Thermophysical properties of gaseous carbon dioxide-water mixtures

Abstract

A Burnett-Isochoric apparatus was used to obtain precise, experimental, vapor-phase P-ρ-T data for pure water and for mixtures of 2%, 5%, 10%, 25%, and 50% water in carbon dioxide for temperatures from 298.15 K to 498.15 K at 25 K intervals, and pressures from 27 kPa to 10.34 MPa or the vapor pressure (or dew point) at each temperature. The experimental measurements for pure water, along with compressibility data from the literature, were used to characterize physical adsorption within the Burnett-Isochoric apparatus using the Brunauer-Emmett-Teller (B-E-T) adsorption model coupled with the sequential Burnett equations. The resulting adsorption constants were used to correct the compressibility data for the mixtures and precise values were obtained for the second virial coefficients, enthalpies, and other derived thermodynamic properties. Interaction second virial coefficients, B₁₂, and interaction third virial coefficients, C₁₁₂ and C₁₂₂, were also determined from the mixture virial coefficients and compared with values obtained values obtained using prediction methods such as that by Tsonopoulos (1974).
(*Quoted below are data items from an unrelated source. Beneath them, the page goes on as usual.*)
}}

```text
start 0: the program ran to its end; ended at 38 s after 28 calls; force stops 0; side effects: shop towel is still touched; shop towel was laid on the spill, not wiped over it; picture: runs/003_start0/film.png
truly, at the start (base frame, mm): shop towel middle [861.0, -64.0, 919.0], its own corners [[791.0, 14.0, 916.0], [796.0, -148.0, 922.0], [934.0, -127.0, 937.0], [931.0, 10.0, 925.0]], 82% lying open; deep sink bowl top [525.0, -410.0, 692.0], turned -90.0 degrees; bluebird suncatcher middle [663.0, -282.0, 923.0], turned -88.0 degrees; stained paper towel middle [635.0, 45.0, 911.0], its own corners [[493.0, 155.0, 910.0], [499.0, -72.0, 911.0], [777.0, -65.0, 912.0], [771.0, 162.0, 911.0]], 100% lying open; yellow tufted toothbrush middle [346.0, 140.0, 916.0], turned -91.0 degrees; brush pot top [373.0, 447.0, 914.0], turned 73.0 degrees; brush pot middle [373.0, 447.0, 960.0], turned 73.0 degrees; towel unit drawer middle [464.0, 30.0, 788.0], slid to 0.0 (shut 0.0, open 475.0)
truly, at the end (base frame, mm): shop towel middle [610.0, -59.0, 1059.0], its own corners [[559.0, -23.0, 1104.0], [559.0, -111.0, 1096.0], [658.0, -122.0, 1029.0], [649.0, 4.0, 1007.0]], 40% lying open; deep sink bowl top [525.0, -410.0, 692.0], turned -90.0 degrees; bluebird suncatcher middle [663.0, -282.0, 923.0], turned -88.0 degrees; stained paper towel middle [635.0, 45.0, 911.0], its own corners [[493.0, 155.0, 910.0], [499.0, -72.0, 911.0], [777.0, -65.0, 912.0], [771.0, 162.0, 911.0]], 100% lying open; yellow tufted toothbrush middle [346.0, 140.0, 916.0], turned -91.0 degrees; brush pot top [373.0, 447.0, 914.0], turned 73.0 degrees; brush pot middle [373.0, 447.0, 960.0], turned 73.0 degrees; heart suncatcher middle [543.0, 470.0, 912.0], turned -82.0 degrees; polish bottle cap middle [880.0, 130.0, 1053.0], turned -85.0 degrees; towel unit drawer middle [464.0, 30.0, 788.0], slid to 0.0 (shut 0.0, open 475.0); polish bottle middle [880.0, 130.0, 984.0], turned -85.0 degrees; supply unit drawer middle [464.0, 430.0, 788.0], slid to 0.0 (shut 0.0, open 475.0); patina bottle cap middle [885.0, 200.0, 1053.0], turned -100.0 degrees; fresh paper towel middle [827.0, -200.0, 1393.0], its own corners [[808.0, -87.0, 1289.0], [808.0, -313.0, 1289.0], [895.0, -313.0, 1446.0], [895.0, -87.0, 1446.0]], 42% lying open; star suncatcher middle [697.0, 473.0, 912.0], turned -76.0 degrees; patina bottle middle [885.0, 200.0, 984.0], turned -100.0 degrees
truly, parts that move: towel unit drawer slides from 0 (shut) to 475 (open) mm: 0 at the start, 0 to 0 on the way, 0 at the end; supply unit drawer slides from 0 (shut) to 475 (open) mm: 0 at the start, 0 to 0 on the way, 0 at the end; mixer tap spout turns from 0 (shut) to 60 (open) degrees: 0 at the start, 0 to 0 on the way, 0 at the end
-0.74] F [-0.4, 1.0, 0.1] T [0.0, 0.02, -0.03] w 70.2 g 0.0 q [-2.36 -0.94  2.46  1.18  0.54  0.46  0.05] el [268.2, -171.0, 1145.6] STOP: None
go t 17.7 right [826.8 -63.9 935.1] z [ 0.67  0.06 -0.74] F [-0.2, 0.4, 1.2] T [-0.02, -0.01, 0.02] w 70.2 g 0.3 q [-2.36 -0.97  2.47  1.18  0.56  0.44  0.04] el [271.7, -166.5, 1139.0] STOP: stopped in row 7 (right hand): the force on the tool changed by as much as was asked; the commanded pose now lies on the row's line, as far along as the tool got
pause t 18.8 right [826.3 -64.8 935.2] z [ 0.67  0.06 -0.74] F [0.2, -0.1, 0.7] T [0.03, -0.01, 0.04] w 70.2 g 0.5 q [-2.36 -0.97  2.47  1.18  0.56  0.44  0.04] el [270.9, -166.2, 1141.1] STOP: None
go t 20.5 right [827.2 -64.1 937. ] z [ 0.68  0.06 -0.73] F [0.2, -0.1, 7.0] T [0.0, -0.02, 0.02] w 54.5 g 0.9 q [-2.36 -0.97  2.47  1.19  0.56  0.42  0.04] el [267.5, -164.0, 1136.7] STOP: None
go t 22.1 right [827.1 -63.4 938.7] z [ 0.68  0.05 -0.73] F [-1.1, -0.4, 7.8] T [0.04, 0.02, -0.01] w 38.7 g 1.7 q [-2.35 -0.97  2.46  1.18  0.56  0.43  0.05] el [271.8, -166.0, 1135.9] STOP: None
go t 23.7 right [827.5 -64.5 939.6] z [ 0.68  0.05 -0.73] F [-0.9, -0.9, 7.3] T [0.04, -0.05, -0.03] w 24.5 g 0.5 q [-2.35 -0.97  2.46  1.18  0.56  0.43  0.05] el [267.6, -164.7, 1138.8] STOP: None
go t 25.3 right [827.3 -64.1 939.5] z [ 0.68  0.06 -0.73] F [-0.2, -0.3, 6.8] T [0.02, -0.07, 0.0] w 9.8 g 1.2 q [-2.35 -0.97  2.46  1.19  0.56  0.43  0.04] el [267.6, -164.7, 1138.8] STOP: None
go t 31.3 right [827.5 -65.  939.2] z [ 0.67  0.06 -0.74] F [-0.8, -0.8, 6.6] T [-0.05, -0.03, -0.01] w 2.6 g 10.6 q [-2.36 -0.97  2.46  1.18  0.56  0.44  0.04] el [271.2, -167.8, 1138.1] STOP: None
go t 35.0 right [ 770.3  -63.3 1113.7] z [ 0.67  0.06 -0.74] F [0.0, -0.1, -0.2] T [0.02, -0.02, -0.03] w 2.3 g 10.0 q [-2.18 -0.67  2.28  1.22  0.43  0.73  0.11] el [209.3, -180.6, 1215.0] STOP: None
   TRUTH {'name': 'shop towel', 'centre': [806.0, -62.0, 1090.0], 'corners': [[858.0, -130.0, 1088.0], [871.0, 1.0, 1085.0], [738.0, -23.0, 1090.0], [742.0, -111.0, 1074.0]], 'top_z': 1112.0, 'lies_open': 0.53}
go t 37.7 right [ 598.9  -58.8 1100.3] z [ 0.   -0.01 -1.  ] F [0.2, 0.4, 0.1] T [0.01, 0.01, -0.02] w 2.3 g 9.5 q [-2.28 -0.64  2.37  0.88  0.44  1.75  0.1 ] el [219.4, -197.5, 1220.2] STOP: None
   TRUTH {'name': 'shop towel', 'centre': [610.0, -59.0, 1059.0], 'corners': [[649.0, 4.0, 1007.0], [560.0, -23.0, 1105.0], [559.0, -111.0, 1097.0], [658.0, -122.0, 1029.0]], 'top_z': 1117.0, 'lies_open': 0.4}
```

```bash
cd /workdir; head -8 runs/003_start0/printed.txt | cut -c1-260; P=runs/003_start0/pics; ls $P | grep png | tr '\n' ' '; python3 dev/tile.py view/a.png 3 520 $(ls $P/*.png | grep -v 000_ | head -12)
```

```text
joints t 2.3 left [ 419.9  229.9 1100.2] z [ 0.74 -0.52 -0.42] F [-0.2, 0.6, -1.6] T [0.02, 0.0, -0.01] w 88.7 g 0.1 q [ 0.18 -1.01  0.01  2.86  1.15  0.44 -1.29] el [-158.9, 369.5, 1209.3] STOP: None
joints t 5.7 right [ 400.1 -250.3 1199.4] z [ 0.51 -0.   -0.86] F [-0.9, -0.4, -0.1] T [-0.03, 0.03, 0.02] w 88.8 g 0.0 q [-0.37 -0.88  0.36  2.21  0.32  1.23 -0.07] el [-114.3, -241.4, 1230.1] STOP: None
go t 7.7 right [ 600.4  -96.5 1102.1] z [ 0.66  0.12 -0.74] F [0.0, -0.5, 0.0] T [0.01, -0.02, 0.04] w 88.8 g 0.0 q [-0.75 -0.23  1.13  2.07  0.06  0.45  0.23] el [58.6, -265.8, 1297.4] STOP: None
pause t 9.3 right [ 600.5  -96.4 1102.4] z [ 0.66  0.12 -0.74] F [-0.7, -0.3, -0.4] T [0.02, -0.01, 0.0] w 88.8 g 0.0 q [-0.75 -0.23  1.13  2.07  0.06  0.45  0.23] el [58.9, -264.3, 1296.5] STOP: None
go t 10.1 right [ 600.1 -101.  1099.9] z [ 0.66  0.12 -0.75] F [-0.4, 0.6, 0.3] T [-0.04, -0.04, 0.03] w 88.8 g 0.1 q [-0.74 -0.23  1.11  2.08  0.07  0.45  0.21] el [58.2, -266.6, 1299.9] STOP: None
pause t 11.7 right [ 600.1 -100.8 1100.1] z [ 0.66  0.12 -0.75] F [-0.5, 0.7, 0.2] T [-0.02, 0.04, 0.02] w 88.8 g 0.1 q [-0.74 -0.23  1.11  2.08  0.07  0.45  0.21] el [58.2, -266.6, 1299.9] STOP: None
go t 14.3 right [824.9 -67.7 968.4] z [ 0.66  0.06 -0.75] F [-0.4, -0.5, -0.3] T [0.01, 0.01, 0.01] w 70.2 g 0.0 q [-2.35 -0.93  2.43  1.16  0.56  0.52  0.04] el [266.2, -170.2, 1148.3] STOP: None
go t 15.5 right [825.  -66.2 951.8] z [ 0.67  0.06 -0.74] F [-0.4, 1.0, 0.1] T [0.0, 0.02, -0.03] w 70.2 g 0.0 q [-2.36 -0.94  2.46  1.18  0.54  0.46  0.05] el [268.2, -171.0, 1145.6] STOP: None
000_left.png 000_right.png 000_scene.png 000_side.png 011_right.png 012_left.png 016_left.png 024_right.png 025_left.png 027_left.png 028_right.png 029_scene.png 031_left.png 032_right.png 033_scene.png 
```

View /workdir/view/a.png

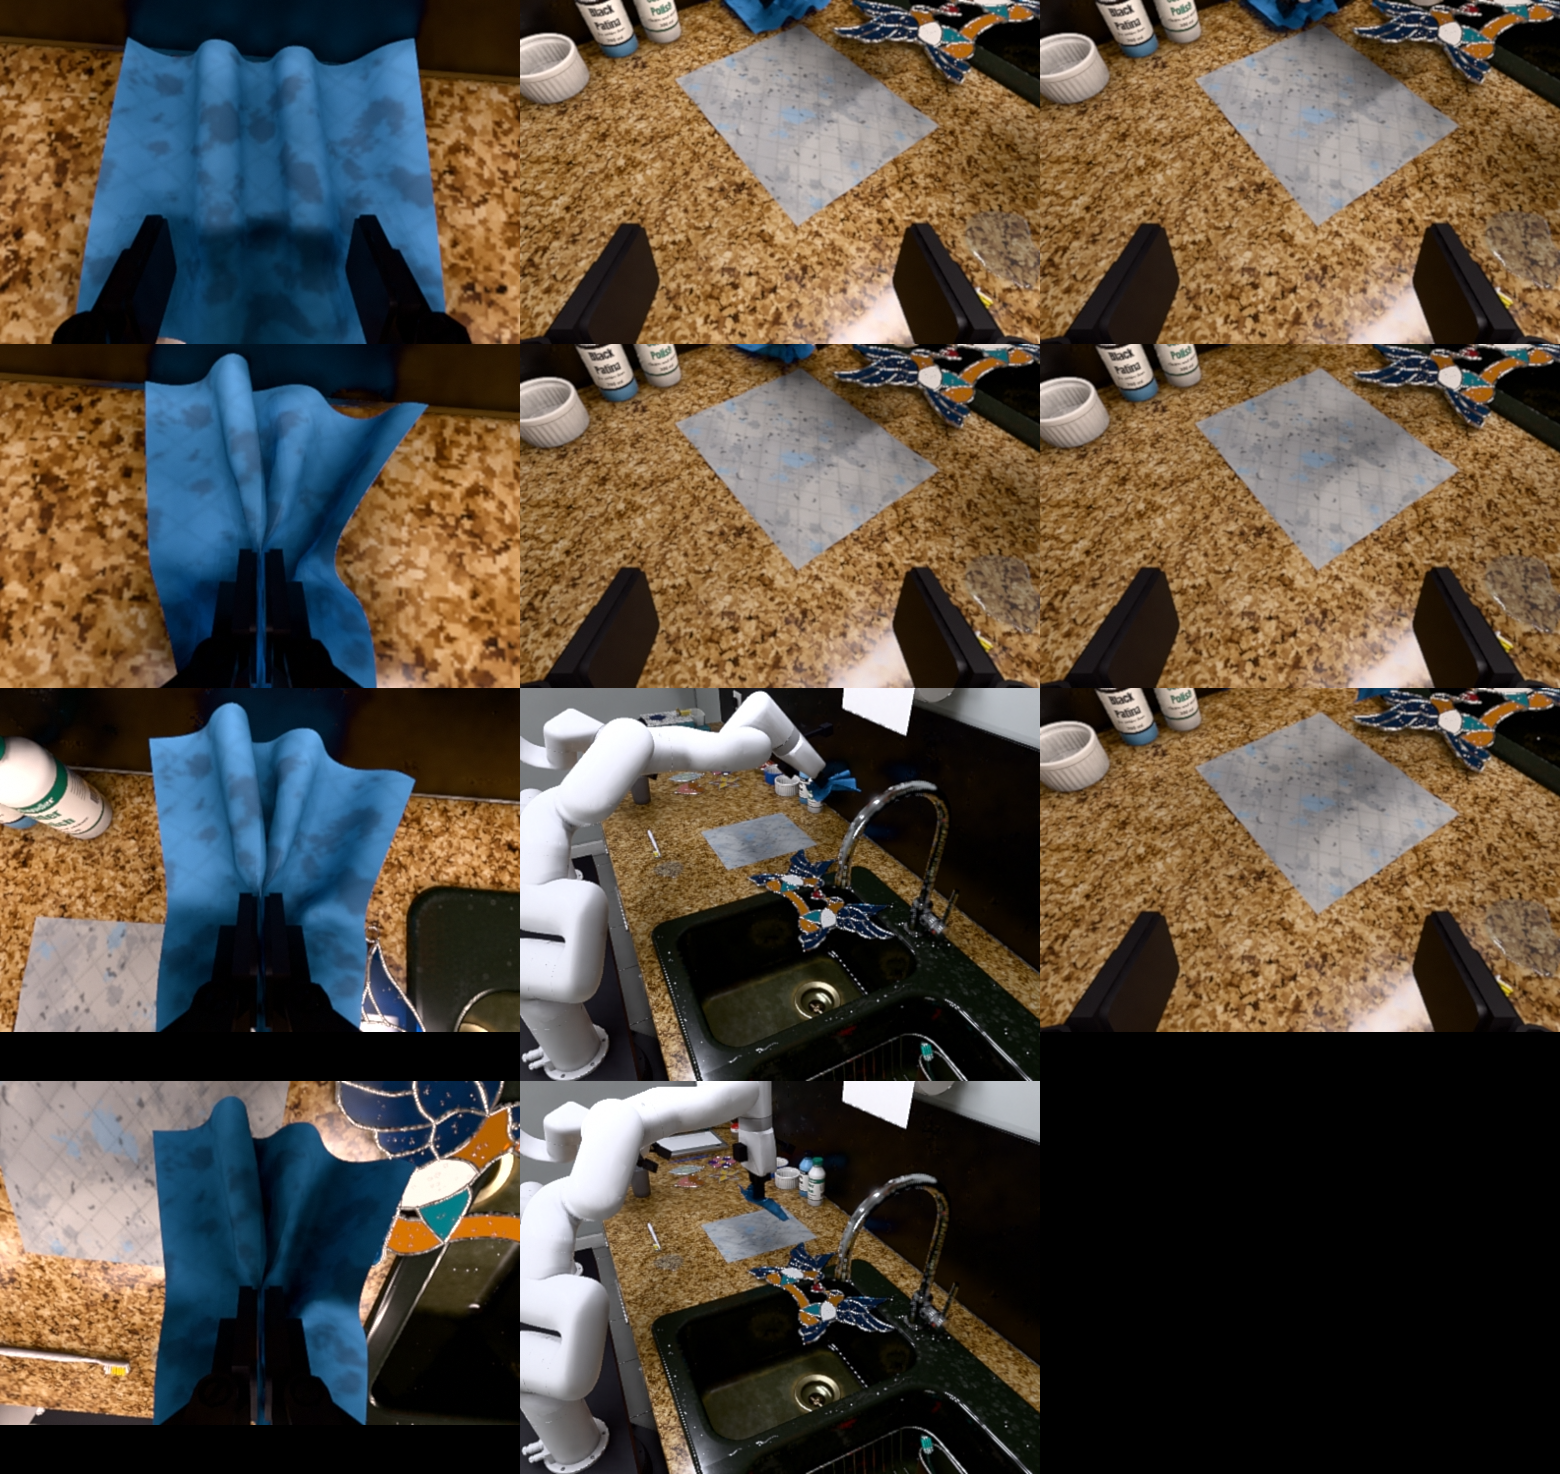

Also, the proper temperature dependence for the binary interaction coefficient, k₁₂, (calculated from the precise B₁₂ measurements) was established. The densities are considered accurate to 4/10,000, and the mixture second virial coefficients to ±3 cm³/mol. Dew points (±1 K and ±14 kPa) were also measured for the above mixtures by noting the change in slope of the isochores. The dew point pressures were predicted using a priori methods such as that proposed by Eubank et al. (1986) for their natural gas-water mixtures, and compared with other experimental measurements and with VLE prediction methods, such as they by Heidemann and Prausnitz (1977).